Email sent 17:02 BST
The hi:project is officially four days old today. I’m emailing everyone here who has demonstrated some interest in helping make the hi:project happen in the weeks, months and years ahead. You may have registered at our interim website. You may have provided a champions statement. You may have otherwise expressed an interest in being kept abreast. Seventy five in total.
First things first. Thank you. For being the first.
It’s obvious that I think the hi:project ambition is beneficial for society, beneficial for the individual and for the organization. But of course that does not mean it will just happen – that requires a growing cadre of people who really appreciate the potential value here and consider it the best way they can contribute value versus all the other good things happening on the interwebs and beyond.

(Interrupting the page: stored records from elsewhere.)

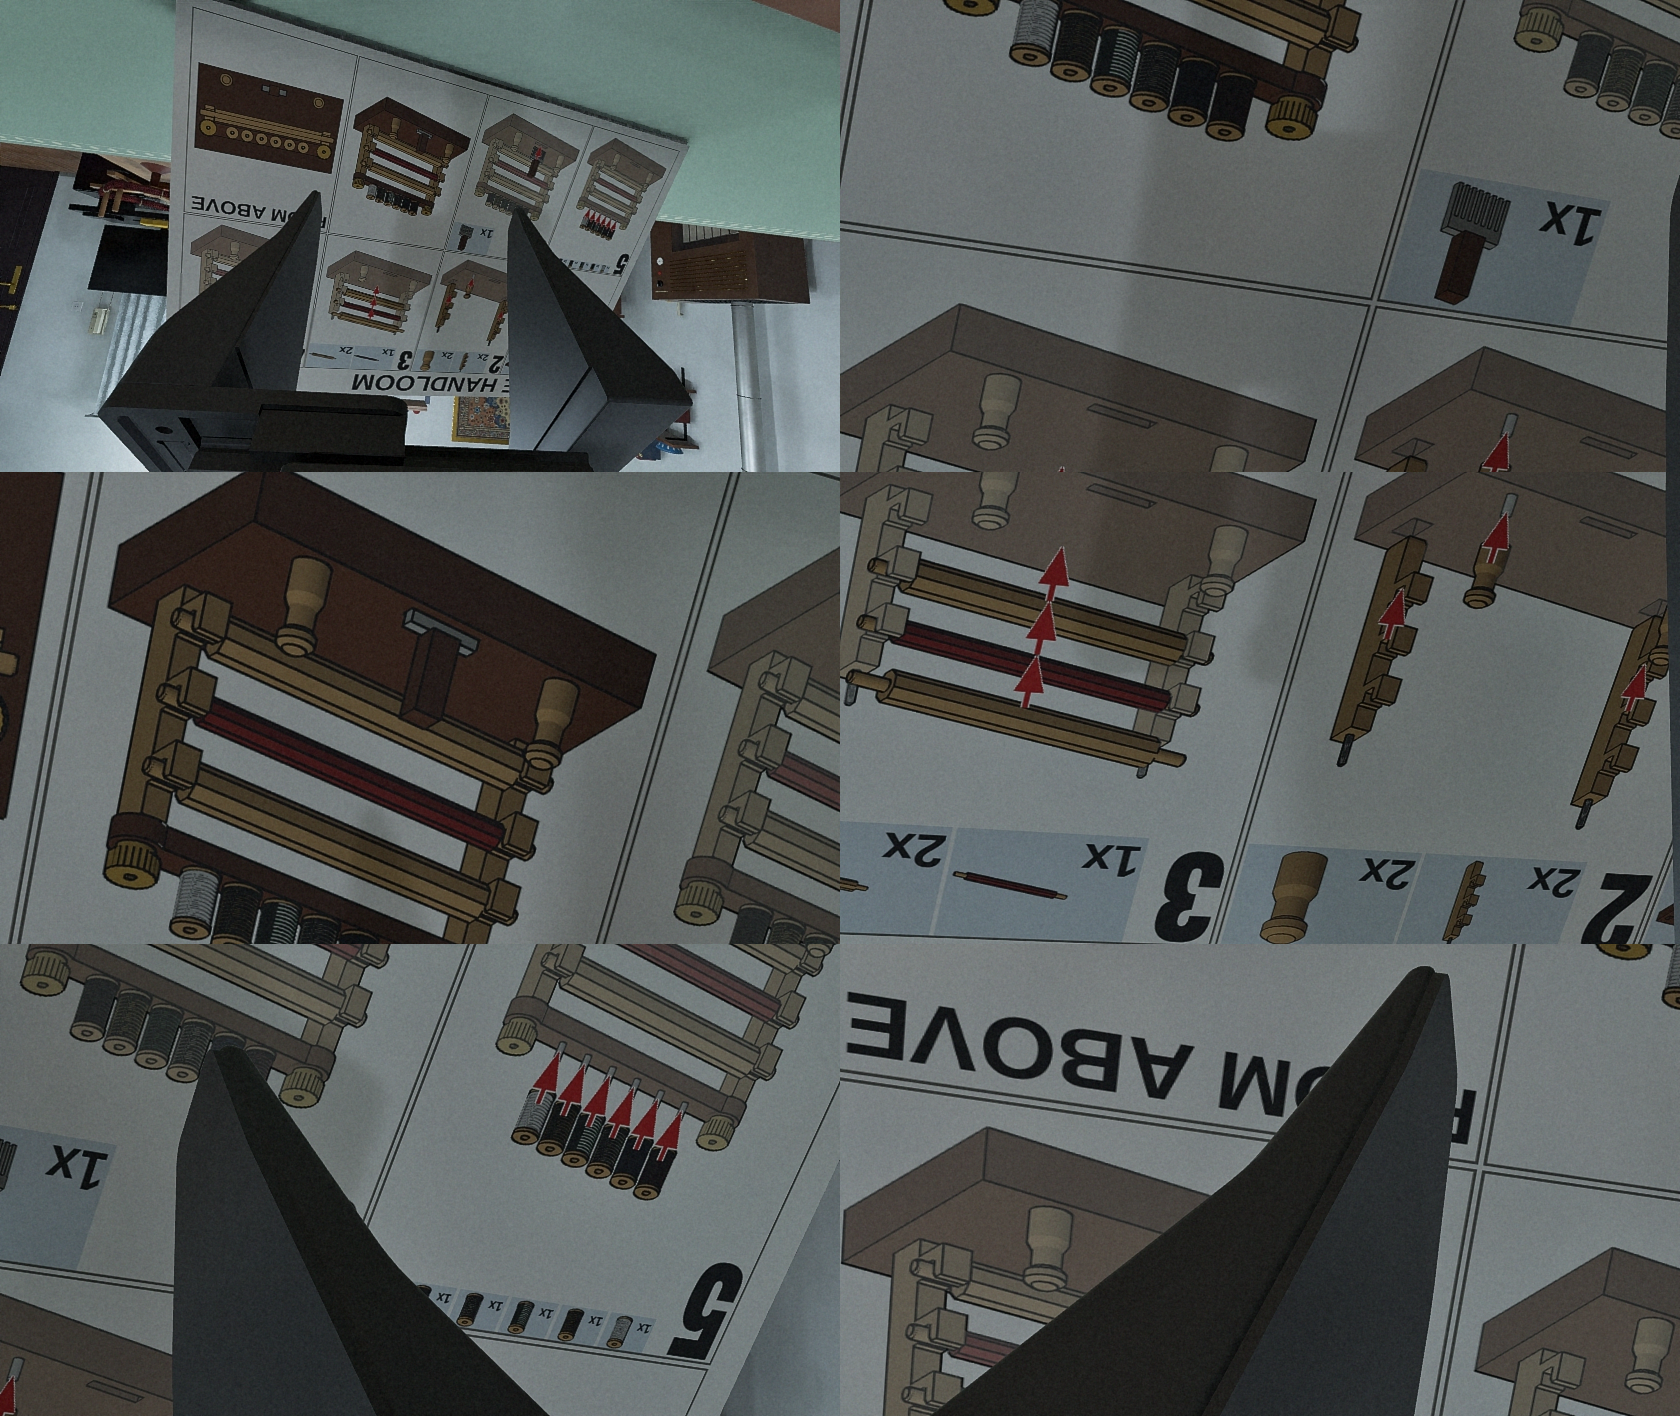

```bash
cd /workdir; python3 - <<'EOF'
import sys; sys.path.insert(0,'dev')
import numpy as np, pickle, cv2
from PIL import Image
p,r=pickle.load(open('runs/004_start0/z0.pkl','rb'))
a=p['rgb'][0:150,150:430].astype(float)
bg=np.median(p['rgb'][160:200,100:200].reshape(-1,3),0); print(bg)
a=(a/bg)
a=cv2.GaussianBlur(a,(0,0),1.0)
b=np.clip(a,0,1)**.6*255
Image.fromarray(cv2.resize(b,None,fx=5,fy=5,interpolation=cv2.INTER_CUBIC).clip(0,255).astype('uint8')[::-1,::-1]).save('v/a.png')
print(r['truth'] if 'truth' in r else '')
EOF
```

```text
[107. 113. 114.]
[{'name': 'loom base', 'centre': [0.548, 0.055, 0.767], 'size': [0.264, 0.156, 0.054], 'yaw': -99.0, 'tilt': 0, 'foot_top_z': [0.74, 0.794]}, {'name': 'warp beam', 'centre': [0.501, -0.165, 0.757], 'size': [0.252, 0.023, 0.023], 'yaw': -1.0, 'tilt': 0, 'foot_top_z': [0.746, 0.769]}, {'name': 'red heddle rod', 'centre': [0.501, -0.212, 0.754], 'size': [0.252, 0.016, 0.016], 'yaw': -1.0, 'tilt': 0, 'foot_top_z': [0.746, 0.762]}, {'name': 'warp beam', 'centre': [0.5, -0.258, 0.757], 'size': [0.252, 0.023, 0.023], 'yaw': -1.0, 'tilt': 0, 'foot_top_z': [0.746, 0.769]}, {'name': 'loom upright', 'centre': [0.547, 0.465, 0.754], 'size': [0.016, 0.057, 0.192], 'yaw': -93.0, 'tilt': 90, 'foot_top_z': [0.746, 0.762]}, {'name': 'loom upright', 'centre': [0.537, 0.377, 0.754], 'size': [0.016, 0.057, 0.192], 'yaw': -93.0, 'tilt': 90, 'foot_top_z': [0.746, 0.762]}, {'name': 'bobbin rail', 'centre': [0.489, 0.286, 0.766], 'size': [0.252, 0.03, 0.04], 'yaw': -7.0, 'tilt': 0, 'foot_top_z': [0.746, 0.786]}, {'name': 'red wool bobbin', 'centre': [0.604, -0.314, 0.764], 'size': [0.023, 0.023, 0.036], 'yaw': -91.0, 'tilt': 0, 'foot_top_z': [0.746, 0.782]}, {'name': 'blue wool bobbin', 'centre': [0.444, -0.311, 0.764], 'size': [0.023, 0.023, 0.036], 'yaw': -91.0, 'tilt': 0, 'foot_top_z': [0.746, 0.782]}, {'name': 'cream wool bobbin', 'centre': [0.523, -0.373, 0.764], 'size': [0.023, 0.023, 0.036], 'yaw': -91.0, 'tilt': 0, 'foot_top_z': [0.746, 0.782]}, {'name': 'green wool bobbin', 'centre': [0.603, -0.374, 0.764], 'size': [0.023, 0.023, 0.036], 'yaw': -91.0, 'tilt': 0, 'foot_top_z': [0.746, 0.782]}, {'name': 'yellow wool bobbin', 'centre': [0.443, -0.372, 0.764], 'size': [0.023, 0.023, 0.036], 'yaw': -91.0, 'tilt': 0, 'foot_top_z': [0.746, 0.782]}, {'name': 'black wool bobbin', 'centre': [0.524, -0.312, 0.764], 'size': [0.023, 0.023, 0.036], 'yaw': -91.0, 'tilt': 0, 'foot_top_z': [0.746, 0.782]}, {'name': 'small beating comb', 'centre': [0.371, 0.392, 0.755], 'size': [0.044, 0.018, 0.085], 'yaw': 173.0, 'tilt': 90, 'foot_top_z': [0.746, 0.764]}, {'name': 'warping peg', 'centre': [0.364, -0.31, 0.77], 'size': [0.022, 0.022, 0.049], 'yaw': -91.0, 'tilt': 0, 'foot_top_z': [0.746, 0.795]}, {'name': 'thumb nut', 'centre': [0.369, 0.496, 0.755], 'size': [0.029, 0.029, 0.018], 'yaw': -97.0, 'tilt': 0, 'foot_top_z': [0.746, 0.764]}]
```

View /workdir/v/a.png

This will include many people I haven’t met, like Marius Lobontiu, who tweeted: “Just signed up for @hiproj. Equal parts utopian and revolutionary. As it should be. #UX”
Like Mike Hostetler, who clearly shares my passion to see if we can get organizations working much better than they do today, and suspects that this must start with self-awareness, self-knowledge and self-organization.

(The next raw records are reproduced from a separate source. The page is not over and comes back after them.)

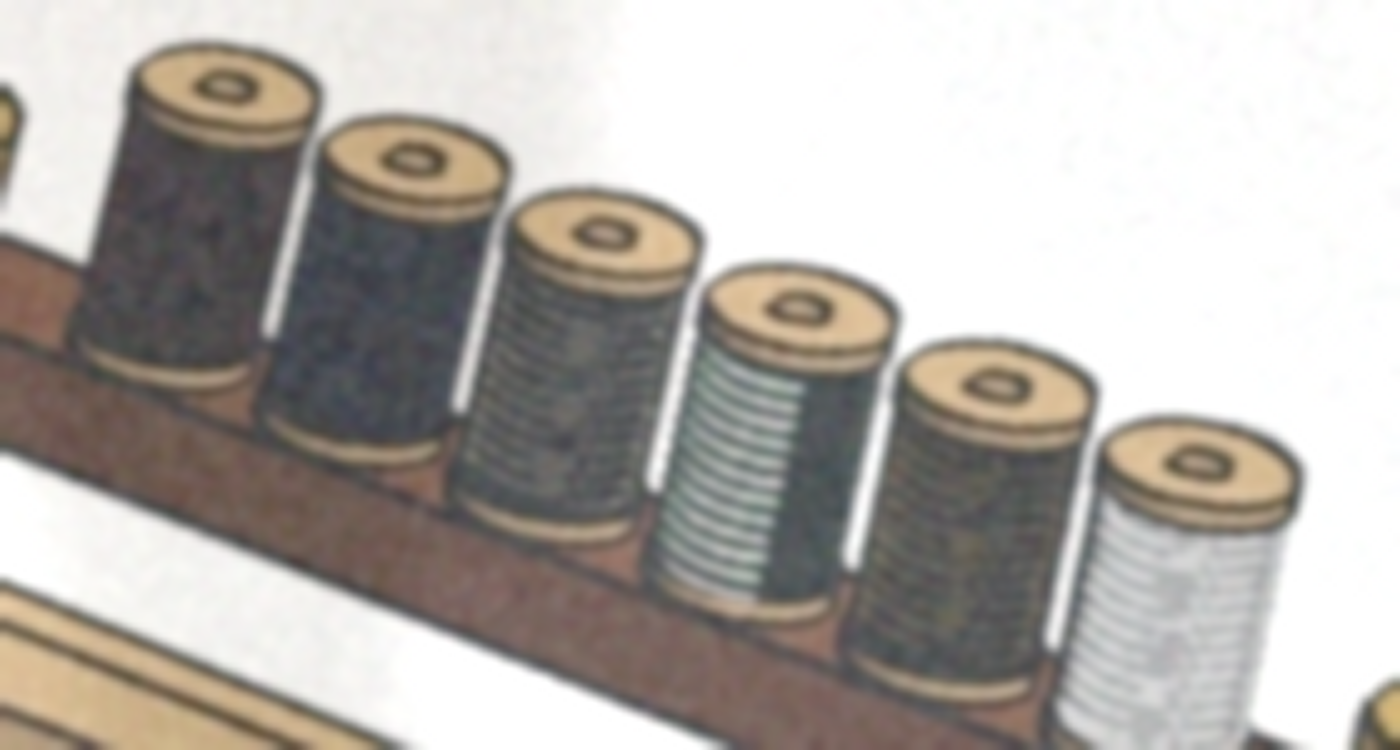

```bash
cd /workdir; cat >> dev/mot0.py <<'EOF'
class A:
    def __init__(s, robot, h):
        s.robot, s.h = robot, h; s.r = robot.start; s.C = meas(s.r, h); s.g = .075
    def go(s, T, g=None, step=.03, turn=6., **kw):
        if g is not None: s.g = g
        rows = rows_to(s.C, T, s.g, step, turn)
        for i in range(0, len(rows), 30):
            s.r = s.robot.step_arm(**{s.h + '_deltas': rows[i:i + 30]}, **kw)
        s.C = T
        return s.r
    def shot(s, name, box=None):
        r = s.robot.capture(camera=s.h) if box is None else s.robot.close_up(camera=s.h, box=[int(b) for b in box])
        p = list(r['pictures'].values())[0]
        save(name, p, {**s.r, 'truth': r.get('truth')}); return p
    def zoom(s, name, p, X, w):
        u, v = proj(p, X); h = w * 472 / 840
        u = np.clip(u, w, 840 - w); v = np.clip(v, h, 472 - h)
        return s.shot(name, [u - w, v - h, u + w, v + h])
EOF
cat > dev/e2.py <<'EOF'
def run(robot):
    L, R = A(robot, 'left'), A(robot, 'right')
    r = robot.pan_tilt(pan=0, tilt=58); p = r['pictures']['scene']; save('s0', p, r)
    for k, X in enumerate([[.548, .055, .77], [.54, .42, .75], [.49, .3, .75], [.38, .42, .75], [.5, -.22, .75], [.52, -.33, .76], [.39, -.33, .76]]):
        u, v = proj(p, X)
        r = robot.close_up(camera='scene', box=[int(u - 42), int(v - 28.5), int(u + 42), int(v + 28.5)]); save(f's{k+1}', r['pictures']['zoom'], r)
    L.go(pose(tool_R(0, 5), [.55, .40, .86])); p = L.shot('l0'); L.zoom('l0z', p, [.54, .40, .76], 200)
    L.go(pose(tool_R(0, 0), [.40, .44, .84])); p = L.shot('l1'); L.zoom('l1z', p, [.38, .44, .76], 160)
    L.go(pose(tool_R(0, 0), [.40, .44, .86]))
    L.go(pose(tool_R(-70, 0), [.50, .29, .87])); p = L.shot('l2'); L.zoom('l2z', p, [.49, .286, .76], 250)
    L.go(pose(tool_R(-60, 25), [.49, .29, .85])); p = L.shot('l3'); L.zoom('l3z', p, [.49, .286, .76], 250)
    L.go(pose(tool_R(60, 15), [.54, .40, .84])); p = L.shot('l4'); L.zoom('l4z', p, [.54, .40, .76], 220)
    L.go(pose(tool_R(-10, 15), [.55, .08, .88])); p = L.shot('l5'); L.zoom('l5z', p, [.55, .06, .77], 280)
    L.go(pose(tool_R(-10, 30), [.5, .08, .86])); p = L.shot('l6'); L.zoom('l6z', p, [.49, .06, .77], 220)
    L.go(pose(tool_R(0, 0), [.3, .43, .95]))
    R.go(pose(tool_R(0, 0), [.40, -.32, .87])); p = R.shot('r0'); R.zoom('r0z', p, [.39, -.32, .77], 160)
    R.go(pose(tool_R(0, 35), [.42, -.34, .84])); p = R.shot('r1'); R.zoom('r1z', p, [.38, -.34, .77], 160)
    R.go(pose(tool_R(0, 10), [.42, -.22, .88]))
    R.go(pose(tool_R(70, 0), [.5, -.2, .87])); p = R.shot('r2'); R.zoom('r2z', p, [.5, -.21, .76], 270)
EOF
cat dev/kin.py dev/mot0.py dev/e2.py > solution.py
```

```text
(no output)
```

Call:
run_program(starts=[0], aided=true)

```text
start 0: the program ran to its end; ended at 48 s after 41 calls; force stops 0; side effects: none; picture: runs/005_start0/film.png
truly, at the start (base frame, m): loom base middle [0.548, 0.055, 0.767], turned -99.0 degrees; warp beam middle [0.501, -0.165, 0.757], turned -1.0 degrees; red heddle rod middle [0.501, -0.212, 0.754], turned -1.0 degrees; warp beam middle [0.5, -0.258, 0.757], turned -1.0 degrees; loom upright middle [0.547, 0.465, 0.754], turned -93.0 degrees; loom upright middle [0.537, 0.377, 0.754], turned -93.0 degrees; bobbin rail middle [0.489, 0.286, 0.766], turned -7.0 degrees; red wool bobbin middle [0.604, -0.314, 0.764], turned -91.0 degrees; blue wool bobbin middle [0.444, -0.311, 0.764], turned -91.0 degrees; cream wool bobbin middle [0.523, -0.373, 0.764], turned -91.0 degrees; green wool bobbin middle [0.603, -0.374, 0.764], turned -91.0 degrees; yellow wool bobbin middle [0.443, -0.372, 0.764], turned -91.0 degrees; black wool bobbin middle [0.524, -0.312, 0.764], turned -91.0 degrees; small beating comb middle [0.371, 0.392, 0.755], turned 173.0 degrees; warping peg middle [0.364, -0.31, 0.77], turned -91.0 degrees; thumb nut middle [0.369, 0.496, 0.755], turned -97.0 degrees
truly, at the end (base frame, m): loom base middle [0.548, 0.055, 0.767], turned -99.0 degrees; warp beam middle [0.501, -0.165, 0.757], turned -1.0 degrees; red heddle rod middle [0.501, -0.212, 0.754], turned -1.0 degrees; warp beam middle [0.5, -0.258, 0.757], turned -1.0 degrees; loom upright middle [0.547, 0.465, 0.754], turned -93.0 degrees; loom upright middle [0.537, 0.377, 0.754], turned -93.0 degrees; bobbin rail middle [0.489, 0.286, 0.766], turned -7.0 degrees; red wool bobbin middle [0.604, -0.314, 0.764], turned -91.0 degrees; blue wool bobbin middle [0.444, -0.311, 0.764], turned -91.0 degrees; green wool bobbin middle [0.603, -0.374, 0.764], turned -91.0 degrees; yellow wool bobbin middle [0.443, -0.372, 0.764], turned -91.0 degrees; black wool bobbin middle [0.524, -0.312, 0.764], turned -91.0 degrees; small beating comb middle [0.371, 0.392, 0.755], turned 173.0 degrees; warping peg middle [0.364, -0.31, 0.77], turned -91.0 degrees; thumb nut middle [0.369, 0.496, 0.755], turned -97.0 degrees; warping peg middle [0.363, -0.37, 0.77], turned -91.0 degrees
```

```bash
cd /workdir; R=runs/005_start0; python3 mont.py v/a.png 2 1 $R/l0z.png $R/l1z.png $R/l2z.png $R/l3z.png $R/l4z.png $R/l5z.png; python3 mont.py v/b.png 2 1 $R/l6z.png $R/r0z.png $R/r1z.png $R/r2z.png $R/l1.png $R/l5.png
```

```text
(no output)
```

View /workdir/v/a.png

And like Adriana Lukas of the London Quantified Self Group, who proselytizes self-managed QS, a future in which “expertise is supplied rather than outsourced”, where each of us acquires “agency as sense-maker”.
People like you.
The hi:project celebrates the decentralization enshrined by the original architects of the Internet and the Web. Although it appears that ‘enshrine’ isn’t quite the right word else Sir Tim Berners-Lee wouldn’t be calling for re-decentralization.

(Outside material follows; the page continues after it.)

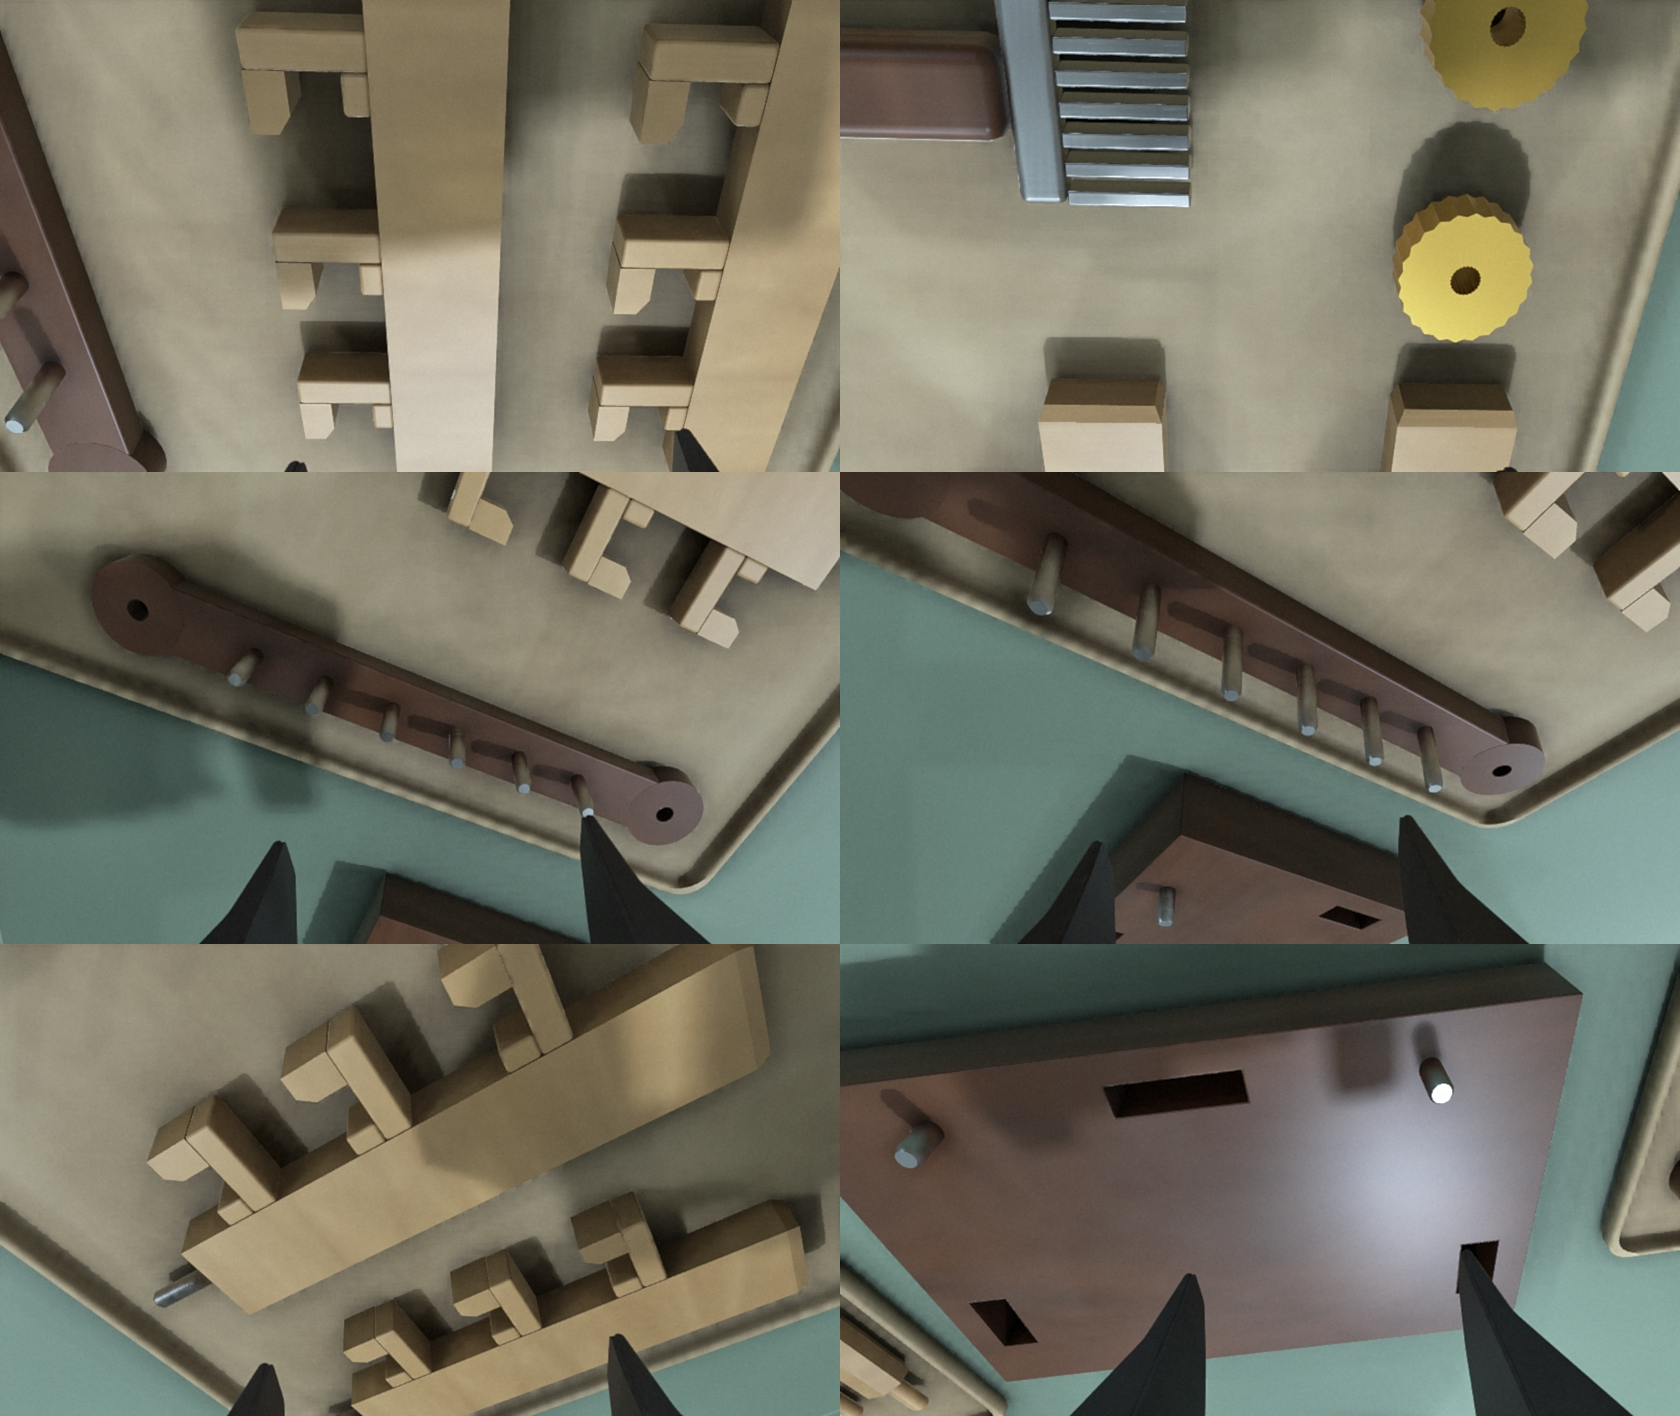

The Ethereum project is laying down a foundation to cryptographically guarantee decentralization. It is building off the blockchain, a six-year-old innovation that you might describe as the world’s first architecture for incorruptible decentralized database. And the hi:project plans to build on top of that, lending this decentralized network a human face so to speak.
The hi:project moves the interface away from the machine, the service, the organization, and towards the individual. Why wouldn’t you? If it’s not about the human, what is it about?! And we believe the so-called ‘challenger brand’ at least will want to secure every competitive advantage it can – by doing the right thing and doing things better than its competition by working with us to facilitate the human interface between it and the people that matter to its success. And where advantage is demonstrated, others must follow suit or suffer disadvantage.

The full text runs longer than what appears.